Returning to FIG. 1, the armoring of the cable is terminated in a standard 
armor cable termination assembly 20 such as one manufactured by Preform 
Line Products. The armor termination assembly 20 includes the armor 
termination adaptor 19 for mating the armor termination assembly 20 to the 
connector 100 at the engaging nut 18. When the armor termination assembly 
is fitted to the armor termination adaptor, a means is provided for 
preventing the armor termination assembly 20 from rotating and disengaging 
from the armor termination adaptor 19. A suitable means is a dowel pin 27 
which is inserted through a passageway provided in the engaging threads of 
the armor termination assembly 20 and the armor termination adaptor 19. 
During the assembly of the connector 100, the dowel pin 27 is inserted 
between the armor termination adaptor 19 and the armor termination 
assembly 20 prior to the insertion of the rectangular U-shaped dowel pins 
24 and 26 through the retaining collar 17 and the armor termination 
adaptor 20, respectively. Thereafter, the engaging nut 18 tightens the 
whole assembly. A unique feature of this arrangement is the complete 
connection of the armored optical cable 200 to the connector assembly 100 
is through the hollow tension rod 25 affixed only therebetween at the 
retaining collar 17 with dowel pin 24 and at the armor termination 
adaptor/assembly 19/20 with dowel pin 26. This permits a clean break 
between the connector assembly 100 and the armored optical cable 200 at 
the hollow tension rod 25 if the force on the cable-connector interface 
exceeds the breaking strength of the hollow tension rod 25. Another unique 
feature is the sealing means 2, 5, 10, 16, 22, 22a, 23, 23a, 23b and 23c 
enhance the likelihood that neither the sond nor the electronics cavity 
will be damaged if the cable and connector separate. 

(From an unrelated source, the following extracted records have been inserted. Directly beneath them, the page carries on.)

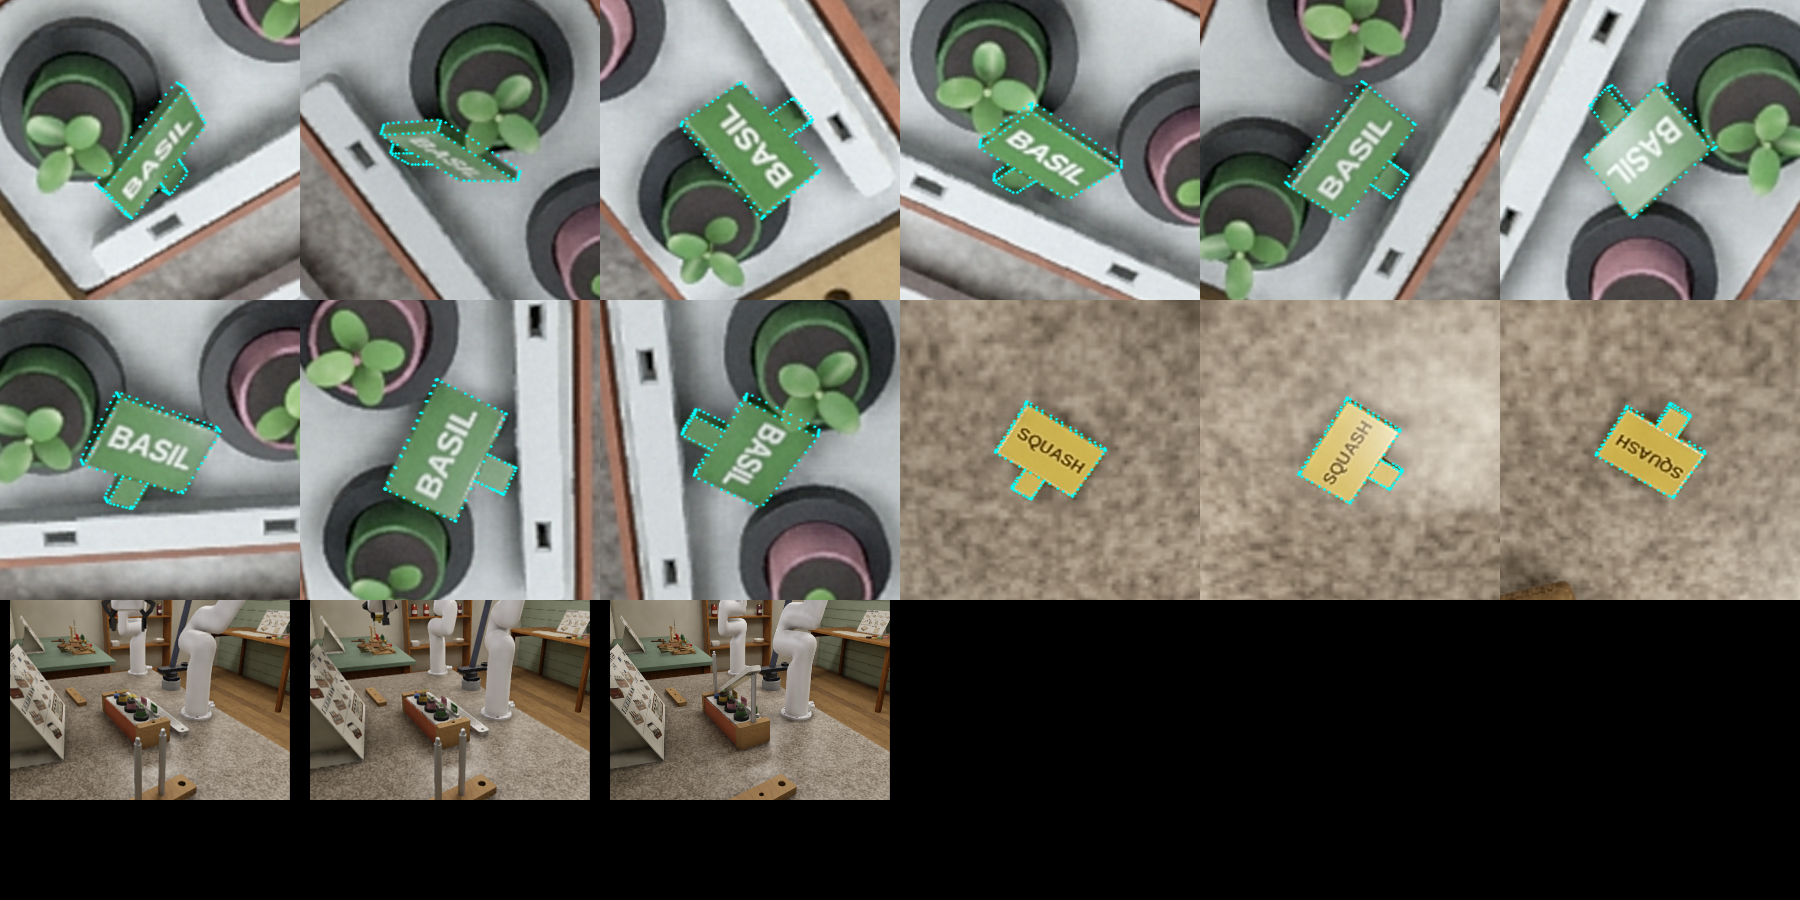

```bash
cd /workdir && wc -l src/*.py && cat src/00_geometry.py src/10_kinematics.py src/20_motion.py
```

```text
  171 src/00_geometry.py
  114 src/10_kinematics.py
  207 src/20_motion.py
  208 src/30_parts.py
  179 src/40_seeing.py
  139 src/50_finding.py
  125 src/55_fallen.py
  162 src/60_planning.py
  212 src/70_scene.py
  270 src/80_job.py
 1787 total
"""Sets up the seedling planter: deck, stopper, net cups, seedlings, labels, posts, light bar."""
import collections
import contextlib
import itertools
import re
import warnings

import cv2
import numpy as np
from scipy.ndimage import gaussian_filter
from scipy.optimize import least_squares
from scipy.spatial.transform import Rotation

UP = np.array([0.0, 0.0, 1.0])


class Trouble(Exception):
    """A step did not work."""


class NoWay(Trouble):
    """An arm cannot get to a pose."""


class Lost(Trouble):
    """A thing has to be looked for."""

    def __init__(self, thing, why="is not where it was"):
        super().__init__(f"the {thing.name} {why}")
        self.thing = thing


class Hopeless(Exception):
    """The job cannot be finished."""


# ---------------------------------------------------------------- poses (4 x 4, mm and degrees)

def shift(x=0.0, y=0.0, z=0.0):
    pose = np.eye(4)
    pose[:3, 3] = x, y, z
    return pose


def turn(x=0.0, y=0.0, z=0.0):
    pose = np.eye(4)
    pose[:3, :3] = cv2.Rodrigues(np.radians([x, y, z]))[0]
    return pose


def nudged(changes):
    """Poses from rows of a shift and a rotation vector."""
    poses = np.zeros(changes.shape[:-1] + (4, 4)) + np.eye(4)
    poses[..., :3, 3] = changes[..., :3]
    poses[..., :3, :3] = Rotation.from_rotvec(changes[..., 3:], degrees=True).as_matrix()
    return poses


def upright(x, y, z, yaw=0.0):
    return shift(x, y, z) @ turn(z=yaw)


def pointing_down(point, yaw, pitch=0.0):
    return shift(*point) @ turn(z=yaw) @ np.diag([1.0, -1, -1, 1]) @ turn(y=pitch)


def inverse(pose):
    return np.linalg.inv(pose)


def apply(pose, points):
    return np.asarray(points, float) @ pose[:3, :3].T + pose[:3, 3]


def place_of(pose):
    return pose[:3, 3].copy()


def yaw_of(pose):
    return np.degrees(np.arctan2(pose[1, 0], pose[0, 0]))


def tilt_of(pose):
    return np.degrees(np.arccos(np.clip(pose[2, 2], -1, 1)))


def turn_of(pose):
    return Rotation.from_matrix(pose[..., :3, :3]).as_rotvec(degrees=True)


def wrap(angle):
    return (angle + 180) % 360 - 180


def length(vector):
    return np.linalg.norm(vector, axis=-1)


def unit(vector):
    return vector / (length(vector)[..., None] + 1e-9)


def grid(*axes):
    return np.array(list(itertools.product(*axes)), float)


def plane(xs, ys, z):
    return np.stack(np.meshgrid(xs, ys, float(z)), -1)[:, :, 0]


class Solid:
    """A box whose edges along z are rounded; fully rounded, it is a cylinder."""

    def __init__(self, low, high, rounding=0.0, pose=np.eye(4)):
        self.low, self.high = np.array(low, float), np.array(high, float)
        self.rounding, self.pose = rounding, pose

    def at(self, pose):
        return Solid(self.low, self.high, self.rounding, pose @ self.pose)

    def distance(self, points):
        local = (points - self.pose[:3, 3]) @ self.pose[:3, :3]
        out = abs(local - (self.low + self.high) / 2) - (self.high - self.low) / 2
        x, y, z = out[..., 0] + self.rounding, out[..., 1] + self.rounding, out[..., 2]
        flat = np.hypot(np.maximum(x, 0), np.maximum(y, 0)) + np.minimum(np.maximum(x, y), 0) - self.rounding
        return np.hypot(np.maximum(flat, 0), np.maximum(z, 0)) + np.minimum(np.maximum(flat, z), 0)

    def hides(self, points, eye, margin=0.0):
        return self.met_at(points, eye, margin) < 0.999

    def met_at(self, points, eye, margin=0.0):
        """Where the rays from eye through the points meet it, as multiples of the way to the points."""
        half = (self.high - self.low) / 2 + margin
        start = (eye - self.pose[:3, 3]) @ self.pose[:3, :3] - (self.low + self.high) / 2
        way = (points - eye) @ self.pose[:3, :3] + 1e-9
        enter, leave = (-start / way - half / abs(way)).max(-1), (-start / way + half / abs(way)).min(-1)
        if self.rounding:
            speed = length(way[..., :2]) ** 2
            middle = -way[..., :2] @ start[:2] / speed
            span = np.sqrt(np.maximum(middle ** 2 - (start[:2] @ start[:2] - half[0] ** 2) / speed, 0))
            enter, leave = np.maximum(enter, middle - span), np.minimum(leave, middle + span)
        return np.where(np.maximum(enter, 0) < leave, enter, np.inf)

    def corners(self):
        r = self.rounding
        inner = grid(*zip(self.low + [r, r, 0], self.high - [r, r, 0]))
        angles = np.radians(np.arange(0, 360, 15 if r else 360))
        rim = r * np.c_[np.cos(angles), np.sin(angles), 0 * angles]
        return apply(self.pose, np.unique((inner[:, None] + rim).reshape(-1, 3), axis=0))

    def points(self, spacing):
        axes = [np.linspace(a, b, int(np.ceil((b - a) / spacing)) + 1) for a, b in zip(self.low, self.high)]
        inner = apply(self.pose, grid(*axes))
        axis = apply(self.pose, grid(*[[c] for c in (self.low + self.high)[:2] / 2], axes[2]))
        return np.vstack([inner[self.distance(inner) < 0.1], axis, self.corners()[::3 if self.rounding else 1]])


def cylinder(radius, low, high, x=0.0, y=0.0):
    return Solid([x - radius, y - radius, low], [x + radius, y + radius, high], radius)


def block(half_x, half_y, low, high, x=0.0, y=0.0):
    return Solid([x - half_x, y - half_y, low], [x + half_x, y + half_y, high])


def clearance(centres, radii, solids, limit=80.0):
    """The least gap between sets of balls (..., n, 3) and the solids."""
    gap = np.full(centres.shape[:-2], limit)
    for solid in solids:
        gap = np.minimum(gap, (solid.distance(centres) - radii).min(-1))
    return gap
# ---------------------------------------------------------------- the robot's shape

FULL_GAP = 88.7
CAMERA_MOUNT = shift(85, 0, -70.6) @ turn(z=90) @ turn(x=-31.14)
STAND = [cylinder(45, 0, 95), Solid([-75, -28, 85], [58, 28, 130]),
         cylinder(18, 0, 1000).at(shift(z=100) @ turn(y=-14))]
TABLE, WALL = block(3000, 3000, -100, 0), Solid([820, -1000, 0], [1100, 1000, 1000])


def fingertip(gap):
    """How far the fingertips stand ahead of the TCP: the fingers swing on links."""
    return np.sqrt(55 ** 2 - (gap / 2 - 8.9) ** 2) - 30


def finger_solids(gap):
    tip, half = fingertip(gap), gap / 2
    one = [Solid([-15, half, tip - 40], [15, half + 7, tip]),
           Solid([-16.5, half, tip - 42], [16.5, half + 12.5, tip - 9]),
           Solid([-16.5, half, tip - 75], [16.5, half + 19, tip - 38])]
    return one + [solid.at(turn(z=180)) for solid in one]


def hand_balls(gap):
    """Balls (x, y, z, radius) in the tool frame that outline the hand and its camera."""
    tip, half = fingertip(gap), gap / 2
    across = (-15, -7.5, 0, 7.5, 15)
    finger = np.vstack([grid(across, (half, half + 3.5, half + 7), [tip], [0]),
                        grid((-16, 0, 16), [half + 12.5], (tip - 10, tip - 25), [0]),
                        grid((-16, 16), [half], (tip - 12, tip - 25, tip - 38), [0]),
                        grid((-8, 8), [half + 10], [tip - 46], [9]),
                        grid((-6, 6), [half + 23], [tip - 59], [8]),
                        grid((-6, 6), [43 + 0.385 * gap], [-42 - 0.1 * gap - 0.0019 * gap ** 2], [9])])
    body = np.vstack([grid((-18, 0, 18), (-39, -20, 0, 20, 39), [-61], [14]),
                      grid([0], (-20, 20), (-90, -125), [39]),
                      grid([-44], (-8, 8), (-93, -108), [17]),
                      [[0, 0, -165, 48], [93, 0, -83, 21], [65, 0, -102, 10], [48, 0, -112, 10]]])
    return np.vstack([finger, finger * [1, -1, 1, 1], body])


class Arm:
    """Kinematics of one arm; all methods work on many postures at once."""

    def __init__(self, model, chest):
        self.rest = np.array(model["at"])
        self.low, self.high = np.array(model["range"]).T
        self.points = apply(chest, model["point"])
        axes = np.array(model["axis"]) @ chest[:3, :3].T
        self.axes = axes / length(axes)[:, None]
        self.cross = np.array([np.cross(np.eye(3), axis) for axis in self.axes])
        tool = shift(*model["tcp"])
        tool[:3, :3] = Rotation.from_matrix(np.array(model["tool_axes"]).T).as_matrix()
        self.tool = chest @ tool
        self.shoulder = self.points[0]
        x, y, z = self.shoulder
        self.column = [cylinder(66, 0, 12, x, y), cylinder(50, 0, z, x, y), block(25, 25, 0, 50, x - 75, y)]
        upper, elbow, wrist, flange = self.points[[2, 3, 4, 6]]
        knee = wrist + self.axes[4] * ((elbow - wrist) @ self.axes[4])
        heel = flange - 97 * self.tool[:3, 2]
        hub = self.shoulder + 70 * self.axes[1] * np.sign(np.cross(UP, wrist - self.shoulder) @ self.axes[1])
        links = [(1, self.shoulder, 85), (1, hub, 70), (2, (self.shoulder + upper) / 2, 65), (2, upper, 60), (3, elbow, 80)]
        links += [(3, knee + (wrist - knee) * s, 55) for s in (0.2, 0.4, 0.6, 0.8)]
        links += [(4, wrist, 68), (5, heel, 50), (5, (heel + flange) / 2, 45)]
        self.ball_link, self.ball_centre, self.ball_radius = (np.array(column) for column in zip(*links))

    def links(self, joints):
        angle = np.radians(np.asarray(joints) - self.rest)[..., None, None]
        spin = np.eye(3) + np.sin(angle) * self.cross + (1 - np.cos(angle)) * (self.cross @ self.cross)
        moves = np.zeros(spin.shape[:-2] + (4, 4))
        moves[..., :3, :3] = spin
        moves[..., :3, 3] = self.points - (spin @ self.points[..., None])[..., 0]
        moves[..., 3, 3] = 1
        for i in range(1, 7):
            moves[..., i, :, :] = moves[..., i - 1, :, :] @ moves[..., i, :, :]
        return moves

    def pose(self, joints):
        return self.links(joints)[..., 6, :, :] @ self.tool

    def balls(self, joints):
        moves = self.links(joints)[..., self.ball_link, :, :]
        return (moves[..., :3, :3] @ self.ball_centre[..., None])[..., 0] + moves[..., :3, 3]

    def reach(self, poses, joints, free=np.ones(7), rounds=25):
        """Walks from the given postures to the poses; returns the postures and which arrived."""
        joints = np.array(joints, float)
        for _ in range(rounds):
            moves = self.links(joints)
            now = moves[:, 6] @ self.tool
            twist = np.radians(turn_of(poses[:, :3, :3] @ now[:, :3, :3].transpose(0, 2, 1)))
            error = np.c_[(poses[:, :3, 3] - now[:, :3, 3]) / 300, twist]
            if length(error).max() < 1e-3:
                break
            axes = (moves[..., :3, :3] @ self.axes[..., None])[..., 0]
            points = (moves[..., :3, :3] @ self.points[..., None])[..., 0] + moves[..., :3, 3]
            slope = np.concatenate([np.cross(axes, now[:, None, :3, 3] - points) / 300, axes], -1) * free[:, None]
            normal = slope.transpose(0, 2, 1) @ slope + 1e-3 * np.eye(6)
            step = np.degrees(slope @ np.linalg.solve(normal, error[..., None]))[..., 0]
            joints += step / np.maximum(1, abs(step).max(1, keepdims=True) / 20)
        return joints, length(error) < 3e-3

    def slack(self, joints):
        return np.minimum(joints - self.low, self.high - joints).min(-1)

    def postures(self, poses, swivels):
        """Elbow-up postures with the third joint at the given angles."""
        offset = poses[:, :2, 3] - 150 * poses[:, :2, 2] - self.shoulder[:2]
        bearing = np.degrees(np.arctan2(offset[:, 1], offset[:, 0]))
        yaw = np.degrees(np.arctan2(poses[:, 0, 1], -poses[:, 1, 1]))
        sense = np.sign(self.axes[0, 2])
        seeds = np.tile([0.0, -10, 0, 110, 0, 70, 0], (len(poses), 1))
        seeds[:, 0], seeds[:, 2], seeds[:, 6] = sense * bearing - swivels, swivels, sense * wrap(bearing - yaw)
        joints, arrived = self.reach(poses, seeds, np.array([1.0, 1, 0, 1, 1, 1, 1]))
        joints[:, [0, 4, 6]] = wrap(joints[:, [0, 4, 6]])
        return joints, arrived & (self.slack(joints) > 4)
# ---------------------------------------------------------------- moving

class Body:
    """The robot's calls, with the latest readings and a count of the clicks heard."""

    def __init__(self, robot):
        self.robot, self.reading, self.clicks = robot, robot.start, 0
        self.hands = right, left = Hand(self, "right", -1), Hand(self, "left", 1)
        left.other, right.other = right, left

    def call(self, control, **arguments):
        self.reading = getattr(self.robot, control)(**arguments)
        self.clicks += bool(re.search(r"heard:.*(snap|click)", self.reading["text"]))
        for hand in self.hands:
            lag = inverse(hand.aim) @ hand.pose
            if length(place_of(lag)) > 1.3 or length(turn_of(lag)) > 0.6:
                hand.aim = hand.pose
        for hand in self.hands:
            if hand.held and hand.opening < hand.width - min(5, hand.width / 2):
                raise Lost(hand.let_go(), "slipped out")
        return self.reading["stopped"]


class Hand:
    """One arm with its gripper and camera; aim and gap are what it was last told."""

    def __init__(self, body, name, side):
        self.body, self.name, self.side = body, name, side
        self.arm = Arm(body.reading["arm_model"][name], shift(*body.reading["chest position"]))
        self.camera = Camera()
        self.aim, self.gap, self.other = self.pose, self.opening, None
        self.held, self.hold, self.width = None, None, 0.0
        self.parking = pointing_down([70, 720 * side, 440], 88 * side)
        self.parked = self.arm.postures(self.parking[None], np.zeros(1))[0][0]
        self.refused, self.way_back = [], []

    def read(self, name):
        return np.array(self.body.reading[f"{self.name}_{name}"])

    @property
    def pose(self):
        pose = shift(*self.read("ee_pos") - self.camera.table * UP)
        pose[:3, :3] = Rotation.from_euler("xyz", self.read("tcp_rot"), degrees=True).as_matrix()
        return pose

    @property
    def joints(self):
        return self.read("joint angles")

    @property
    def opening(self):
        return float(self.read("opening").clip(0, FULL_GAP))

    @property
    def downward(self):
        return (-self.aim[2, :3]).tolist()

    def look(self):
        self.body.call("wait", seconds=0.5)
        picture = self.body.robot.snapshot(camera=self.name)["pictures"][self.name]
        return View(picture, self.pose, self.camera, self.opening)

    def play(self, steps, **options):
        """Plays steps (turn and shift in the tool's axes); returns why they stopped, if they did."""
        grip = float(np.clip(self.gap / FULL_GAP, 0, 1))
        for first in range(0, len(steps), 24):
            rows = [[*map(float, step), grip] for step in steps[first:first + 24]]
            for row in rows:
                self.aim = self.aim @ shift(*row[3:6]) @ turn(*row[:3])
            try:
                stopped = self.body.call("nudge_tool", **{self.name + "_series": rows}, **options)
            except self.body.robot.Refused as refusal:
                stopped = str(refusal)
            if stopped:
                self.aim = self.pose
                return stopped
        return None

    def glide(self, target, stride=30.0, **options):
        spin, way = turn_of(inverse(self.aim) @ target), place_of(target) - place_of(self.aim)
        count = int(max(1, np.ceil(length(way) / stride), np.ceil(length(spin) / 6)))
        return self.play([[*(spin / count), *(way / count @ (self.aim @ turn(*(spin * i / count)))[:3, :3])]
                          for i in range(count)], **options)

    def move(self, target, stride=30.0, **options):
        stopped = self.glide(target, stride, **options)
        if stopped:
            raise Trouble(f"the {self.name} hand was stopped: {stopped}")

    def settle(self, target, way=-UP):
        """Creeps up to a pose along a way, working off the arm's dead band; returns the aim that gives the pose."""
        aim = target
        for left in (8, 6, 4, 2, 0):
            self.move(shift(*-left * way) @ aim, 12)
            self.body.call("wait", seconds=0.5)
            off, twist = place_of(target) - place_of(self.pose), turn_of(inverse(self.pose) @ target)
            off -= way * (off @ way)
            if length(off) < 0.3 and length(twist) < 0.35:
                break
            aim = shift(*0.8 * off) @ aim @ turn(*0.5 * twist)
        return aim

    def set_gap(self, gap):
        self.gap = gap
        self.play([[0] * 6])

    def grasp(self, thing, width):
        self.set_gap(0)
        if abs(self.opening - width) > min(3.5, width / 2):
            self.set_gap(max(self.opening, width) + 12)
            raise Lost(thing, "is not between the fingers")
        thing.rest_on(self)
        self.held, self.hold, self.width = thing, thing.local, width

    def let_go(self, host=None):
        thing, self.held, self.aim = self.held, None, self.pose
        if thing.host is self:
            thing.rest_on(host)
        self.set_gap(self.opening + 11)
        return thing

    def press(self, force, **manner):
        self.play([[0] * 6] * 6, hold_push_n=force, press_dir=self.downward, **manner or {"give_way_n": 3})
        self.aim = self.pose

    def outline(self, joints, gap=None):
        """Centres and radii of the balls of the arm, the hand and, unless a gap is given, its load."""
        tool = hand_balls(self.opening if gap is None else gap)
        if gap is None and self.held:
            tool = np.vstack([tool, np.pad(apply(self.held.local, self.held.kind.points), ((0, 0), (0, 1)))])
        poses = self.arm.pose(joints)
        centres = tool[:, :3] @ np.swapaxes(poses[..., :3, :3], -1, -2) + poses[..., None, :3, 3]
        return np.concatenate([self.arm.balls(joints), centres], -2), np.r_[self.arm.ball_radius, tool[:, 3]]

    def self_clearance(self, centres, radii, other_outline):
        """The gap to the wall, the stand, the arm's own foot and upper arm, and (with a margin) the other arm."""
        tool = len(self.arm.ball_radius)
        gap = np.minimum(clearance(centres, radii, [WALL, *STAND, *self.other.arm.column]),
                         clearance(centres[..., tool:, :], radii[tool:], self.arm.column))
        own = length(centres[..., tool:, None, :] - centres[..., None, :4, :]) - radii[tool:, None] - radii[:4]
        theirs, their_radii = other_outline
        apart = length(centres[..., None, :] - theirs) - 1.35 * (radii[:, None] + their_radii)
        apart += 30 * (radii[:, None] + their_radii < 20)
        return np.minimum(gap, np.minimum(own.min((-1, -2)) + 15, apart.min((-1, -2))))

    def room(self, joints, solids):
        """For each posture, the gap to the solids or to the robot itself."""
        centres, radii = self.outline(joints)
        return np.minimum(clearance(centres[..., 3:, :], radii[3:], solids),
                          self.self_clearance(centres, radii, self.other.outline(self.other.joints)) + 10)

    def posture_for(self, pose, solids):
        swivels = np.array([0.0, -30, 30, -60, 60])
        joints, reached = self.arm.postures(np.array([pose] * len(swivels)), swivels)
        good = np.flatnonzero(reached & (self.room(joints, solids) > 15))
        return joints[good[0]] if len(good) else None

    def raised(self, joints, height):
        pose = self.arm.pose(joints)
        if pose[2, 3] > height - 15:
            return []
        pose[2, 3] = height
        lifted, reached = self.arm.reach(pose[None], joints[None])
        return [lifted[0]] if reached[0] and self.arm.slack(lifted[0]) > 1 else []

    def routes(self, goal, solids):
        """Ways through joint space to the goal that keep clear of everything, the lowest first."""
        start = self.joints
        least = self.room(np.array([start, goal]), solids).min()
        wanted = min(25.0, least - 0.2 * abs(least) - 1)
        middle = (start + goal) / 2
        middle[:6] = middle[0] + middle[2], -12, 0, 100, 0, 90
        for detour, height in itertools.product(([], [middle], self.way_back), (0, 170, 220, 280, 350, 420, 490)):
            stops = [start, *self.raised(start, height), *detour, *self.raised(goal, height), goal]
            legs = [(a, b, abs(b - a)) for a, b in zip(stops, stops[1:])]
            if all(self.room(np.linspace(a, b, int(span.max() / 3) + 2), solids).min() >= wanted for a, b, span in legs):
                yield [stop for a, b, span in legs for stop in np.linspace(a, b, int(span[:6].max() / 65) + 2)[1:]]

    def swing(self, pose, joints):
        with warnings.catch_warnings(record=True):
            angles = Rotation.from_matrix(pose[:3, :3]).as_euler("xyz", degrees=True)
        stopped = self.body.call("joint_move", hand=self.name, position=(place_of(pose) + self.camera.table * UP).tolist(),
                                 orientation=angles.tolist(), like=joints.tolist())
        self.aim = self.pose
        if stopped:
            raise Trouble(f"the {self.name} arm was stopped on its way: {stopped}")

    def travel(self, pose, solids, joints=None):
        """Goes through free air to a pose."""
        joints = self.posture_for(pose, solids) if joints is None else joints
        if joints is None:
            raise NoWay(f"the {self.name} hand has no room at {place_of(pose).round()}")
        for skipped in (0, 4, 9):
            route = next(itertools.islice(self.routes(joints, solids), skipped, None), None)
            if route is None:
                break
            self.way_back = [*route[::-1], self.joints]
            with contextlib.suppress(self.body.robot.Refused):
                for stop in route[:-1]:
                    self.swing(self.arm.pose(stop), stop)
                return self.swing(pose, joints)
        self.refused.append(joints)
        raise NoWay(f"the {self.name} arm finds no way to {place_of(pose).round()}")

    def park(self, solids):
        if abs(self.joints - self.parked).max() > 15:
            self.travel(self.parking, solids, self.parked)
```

Having described the invention with reference to a particularly preferred 
embodiment, it should be understood that modifications which would be 
obvious to the ordinary skilled artisan are intended to be within the 
scope of the invention. For example, the threaded engaging means can be 
effected with gluing or welding if disassembly is not needed. In addition, 
the size of the cable connector and its configuration can be varied to 
suit the desired sond connected thereto. Furthermore, the cable connector 
assembly is not limited to oil well logging operations but can be used in 
any environment wherein high pressures are encountered and optionally high 
temperatures, such as oceanographic uses and/or geothermal operations.